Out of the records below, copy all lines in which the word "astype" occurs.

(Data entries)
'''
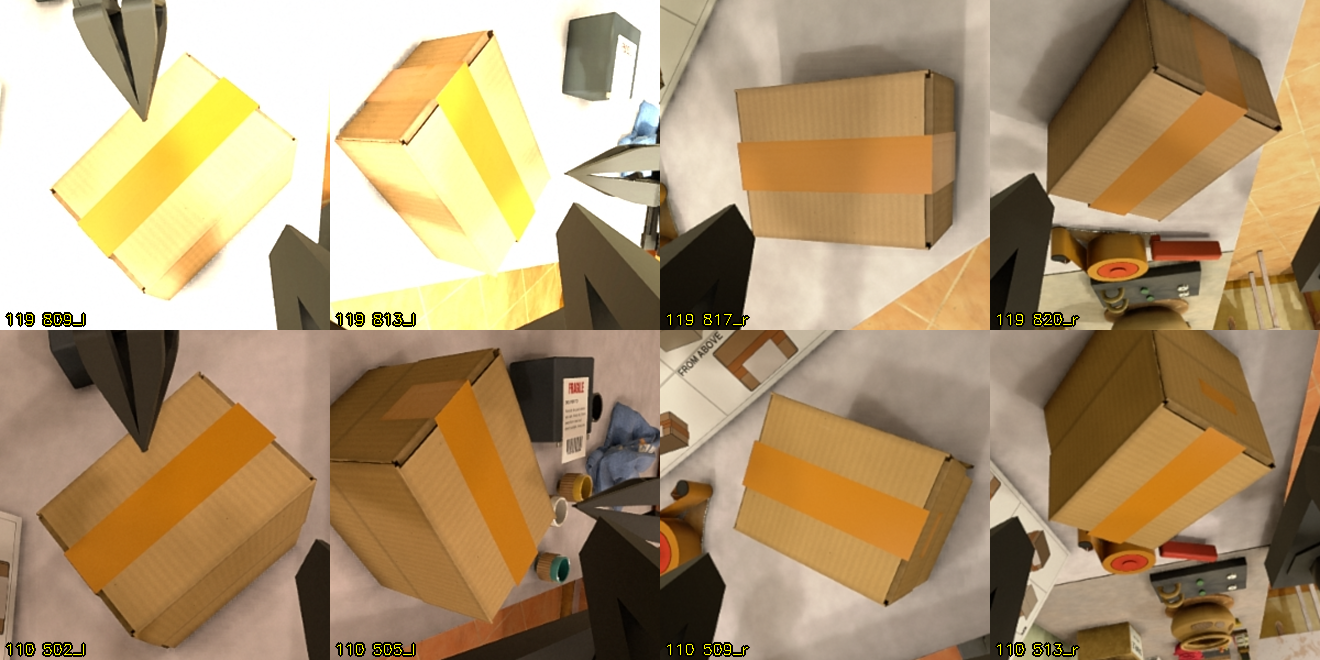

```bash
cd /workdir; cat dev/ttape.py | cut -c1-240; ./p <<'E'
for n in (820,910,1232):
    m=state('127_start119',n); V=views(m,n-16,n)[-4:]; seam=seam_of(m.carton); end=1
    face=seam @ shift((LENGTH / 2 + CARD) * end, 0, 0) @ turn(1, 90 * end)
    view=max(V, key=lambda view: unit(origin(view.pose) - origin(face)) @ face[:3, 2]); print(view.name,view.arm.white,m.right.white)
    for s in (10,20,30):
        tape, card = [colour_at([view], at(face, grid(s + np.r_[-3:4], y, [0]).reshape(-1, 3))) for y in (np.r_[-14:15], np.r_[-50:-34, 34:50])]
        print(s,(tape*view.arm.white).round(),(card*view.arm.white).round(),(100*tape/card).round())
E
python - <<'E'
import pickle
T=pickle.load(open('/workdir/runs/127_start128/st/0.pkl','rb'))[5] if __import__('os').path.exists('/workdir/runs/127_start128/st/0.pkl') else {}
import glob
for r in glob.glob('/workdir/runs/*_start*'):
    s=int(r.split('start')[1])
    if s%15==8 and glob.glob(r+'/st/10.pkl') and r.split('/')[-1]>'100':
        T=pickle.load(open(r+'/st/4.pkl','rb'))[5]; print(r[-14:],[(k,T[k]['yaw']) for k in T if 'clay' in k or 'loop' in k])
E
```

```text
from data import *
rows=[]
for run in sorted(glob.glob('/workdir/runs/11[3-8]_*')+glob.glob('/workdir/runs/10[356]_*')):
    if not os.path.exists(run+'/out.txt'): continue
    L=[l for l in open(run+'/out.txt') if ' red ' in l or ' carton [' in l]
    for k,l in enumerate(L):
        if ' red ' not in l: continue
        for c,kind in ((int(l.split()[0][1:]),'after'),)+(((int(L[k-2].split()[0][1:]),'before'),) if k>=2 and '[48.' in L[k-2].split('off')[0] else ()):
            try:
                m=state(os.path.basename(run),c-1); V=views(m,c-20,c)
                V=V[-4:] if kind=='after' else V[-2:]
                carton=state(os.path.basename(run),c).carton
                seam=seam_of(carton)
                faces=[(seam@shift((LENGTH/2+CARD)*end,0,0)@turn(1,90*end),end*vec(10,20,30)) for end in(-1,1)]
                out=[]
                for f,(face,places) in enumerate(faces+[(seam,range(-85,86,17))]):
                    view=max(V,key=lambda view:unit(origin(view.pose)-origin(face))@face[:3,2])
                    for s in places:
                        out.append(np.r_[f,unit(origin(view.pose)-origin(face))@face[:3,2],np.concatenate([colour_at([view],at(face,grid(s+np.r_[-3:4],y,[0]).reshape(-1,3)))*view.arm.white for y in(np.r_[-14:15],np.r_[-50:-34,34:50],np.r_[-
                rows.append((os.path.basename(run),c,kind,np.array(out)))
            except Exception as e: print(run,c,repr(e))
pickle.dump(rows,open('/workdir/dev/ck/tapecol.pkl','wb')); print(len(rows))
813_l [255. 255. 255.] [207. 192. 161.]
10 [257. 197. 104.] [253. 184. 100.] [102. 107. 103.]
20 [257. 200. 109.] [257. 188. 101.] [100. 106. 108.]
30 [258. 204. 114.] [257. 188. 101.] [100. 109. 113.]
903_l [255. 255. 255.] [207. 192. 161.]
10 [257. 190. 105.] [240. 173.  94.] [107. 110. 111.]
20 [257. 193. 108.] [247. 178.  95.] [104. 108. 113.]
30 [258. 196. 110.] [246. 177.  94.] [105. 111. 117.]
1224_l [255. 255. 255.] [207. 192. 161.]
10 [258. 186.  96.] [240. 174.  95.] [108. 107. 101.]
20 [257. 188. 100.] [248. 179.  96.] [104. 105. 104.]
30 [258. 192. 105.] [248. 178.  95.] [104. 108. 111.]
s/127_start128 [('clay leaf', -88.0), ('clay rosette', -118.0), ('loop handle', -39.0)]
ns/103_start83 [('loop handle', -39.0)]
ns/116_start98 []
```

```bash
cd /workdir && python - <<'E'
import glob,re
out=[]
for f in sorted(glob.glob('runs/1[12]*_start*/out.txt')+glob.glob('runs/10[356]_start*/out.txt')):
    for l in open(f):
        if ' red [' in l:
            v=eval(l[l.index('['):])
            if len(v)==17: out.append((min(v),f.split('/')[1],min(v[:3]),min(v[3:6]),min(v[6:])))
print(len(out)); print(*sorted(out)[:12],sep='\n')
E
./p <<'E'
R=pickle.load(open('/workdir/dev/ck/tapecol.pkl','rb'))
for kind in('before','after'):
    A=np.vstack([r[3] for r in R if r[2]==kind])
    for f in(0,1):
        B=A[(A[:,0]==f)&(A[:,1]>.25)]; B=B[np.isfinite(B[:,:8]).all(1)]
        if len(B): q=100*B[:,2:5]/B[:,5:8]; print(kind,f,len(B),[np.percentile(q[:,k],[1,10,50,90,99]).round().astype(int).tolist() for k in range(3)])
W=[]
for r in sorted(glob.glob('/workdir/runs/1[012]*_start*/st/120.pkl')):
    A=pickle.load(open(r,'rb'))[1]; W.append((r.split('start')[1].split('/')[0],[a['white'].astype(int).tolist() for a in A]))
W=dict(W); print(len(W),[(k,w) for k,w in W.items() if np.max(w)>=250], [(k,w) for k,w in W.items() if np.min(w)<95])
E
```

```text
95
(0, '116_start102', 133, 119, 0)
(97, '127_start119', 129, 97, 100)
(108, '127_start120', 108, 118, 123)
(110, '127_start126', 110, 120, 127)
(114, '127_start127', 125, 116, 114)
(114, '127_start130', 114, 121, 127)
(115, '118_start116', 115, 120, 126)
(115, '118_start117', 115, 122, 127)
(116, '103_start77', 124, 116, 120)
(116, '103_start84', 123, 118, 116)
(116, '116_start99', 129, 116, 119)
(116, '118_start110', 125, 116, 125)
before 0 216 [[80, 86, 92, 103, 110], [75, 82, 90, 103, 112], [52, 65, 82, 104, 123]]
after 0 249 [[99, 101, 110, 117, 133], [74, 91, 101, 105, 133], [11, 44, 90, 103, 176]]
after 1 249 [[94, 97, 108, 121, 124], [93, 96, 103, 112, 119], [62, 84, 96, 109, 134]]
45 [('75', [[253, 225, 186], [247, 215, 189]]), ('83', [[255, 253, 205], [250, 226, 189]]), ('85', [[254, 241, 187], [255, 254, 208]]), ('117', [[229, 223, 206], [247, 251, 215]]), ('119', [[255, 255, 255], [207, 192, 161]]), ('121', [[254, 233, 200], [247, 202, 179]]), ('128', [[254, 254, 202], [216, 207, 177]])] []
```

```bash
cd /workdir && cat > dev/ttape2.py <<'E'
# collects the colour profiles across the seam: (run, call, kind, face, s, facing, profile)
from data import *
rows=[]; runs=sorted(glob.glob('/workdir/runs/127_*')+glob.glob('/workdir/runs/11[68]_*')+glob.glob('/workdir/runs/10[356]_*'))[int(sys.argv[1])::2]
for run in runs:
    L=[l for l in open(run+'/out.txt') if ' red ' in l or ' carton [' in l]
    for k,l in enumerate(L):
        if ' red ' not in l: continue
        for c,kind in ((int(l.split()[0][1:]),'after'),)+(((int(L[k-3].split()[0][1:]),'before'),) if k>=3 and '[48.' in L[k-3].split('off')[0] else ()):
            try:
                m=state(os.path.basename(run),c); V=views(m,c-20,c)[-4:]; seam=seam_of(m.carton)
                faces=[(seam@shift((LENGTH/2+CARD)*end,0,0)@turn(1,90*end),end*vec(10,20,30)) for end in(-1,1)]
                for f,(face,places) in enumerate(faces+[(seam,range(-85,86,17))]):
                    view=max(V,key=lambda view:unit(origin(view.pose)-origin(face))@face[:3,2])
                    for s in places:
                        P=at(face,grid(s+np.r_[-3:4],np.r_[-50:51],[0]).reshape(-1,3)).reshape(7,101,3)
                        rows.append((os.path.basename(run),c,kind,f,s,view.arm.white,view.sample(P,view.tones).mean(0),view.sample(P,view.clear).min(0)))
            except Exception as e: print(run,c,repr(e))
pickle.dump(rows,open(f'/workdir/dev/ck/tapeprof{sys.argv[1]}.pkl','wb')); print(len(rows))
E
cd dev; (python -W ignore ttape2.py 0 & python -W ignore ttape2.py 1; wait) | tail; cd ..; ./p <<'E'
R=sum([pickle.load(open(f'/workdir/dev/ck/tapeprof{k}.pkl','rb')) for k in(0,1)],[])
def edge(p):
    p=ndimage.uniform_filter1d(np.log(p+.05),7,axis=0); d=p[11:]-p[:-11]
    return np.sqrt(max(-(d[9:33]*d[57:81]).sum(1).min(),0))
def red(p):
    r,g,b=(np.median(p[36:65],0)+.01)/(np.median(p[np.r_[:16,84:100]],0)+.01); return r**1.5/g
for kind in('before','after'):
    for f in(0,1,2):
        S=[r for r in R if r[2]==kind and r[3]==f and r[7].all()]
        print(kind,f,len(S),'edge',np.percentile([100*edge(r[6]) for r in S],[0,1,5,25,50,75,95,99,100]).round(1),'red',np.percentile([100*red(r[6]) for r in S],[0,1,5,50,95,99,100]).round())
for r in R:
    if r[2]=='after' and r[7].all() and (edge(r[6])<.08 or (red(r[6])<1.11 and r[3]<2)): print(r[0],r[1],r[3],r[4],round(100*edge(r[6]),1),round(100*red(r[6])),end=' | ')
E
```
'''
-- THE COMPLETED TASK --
        if len(B): q=100*B[:,2:5]/B[:,5:8]; print(kind,f,len(B),[np.percentile(q[:,k],[1,10,50,90,99]).round().astype(int).tolist() for k in range(3)])
    A=pickle.load(open(r,'rb'))[1]; W.append((r.split('start')[1].split('/')[0],[a['white'].astype(int).tolist() for a in A]))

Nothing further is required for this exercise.